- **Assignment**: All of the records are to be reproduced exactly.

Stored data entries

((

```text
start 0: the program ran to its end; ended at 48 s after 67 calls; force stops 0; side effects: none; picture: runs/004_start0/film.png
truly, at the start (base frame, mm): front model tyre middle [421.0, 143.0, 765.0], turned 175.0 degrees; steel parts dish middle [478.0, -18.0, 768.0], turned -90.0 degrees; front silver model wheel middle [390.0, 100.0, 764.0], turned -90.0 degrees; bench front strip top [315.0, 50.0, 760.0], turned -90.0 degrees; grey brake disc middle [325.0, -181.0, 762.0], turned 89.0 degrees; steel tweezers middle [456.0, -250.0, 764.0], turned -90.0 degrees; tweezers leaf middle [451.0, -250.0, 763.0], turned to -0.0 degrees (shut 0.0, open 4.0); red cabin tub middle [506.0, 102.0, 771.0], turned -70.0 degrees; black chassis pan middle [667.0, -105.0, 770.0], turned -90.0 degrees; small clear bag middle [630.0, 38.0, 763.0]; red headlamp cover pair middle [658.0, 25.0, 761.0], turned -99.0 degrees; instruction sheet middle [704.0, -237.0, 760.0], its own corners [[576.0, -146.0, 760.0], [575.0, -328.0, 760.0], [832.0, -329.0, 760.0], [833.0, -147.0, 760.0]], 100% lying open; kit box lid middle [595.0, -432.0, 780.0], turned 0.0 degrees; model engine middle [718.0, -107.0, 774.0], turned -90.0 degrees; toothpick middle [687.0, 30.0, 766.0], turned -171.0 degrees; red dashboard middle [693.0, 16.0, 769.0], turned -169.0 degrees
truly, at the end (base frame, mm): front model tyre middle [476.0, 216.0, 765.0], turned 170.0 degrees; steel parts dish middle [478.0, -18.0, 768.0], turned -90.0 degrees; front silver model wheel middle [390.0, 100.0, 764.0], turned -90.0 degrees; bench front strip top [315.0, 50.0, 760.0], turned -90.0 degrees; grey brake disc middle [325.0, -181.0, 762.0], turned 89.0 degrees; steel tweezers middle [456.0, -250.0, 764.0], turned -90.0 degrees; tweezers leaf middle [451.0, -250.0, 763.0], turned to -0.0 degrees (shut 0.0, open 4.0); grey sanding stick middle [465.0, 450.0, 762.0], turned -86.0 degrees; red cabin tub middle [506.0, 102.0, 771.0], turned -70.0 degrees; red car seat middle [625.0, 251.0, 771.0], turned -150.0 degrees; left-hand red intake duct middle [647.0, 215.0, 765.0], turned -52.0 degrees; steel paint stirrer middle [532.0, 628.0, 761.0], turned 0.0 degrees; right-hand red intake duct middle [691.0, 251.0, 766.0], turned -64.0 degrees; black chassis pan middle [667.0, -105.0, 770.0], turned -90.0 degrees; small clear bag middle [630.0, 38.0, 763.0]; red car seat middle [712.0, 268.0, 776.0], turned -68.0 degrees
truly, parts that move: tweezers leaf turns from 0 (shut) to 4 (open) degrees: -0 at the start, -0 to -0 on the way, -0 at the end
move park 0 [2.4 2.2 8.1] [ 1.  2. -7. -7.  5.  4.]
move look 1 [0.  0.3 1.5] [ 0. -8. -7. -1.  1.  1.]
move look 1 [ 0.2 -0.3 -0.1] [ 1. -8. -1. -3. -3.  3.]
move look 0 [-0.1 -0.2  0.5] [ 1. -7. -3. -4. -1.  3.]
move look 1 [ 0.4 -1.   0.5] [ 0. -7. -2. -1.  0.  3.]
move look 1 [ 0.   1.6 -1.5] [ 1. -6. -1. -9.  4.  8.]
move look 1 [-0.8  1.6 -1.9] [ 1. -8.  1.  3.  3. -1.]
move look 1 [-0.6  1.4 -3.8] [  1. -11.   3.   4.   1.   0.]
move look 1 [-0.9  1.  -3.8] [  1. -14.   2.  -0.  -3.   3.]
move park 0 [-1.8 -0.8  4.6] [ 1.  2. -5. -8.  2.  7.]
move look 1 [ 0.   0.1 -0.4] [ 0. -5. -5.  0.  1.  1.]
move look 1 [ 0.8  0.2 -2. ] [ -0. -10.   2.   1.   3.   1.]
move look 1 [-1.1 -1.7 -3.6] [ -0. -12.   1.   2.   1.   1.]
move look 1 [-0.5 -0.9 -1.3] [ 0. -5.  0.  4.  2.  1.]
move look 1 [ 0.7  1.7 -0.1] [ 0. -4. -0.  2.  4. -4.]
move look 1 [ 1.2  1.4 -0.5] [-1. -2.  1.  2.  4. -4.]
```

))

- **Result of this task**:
```text
start 0: the program ran to its end; ended at 48 s after 67 calls; force stops 0; side effects: none; picture: runs/004_start0/film.png
truly, at the start (base frame, mm): front model tyre middle [421.0, 143.0, 765.0], turned 175.0 degrees; steel parts dish middle [478.0, -18.0, 768.0], turned -90.0 degrees; front silver model wheel middle [390.0, 100.0, 764.0], turned -90.0 degrees; bench front strip top [315.0, 50.0, 760.0], turned -90.0 degrees; grey brake disc middle [325.0, -181.0, 762.0], turned 89.0 degrees; steel tweezers middle [456.0, -250.0, 764.0], turned -90.0 degrees; tweezers leaf middle [451.0, -250.0, 763.0], turned to -0.0 degrees (shut 0.0, open 4.0); red cabin tub middle [506.0, 102.0, 771.0], turned -70.0 degrees; black chassis pan middle [667.0, -105.0, 770.0], turned -90.0 degrees; small clear bag middle [630.0, 38.0, 763.0]; red headlamp cover pair middle [658.0, 25.0, 761.0], turned -99.0 degrees; instruction sheet middle [704.0, -237.0, 760.0], its own corners [[576.0, -146.0, 760.0], [575.0, -328.0, 760.0], [832.0, -329.0, 760.0], [833.0, -147.0, 760.0]], 100% lying open; kit box lid middle [595.0, -432.0, 780.0], turned 0.0 degrees; model engine middle [718.0, -107.0, 774.0], turned -90.0 degrees; toothpick middle [687.0, 30.0, 766.0], turned -171.0 degrees; red dashboard middle [693.0, 16.0, 769.0], turned -169.0 degrees
truly, at the end (base frame, mm): front model tyre middle [476.0, 216.0, 765.0], turned 170.0 degrees; steel parts dish middle [478.0, -18.0, 768.0], turned -90.0 degrees; front silver model wheel middle [390.0, 100.0, 764.0], turned -90.0 degrees; bench front strip top [315.0, 50.0, 760.0], turned -90.0 degrees; grey brake disc middle [325.0, -181.0, 762.0], turned 89.0 degrees; steel tweezers middle [456.0, -250.0, 764.0], turned -90.0 degrees; tweezers leaf middle [451.0, -250.0, 763.0], turned to -0.0 degrees (shut 0.0, open 4.0); grey sanding stick middle [465.0, 450.0, 762.0], turned -86.0 degrees; red cabin tub middle [506.0, 102.0, 771.0], turned -70.0 degrees; red car seat middle [625.0, 251.0, 771.0], turned -150.0 degrees; left-hand red intake duct middle [647.0, 215.0, 765.0], turned -52.0 degrees; steel paint stirrer middle [532.0, 628.0, 761.0], turned 0.0 degrees; right-hand red intake duct middle [691.0, 251.0, 766.0], turned -64.0 degrees; black chassis pan middle [667.0, -105.0, 770.0], turned -90.0 degrees; small clear bag middle [630.0, 38.0, 763.0]; red car seat middle [712.0, 268.0, 776.0], turned -68.0 degrees
truly, parts that move: tweezers leaf turns from 0 (shut) to 4 (open) degrees: -0 at the start, -0 to -0 on the way, -0 at the end
move park 0 [2.4 2.2 8.1] [ 1.  2. -7. -7.  5.  4.]
move look 1 [0.  0.3 1.5] [ 0. -8. -7. -1.  1.  1.]
move look 1 [ 0.2 -0.3 -0.1] [ 1. -8. -1. -3. -3.  3.]
move look 0 [-0.1 -0.2  0.5] [ 1. -7. -3. -4. -1.  3.]
move look 1 [ 0.4 -1.   0.5] [ 0. -7. -2. -1.  0.  3.]
move look 1 [ 0.   1.6 -1.5] [ 1. -6. -1. -9.  4.  8.]
move look 1 [-0.8  1.6 -1.9] [ 1. -8.  1.  3.  3. -1.]
move look 1 [-0.6  1.4 -3.8] [  1. -11.   3.   4.   1.   0.]
move look 1 [-0.9  1.  -3.8] [  1. -14.   2.  -0.  -3.   3.]
move park 0 [-1.8 -0.8  4.6] [ 1.  2. -5. -8.  2.  7.]
move look 1 [ 0.   0.1 -0.4] [ 0. -5. -5.  0.  1.  1.]
move look 1 [ 0.8  0.2 -2. ] [ -0. -10.   2.   1.   3.   1.]
move look 1 [-1.1 -1.7 -3.6] [ -0. -12.   1.   2.   1.   1.]
move look 1 [-0.5 -0.9 -1.3] [ 0. -5.  0.  4.  2.  1.]
move look 1 [ 0.7  1.7 -0.1] [ 0. -4. -0.  2.  4. -4.]
move look 1 [ 1.2  1.4 -0.5] [-1. -2.  1.  2.  4. -4.]
```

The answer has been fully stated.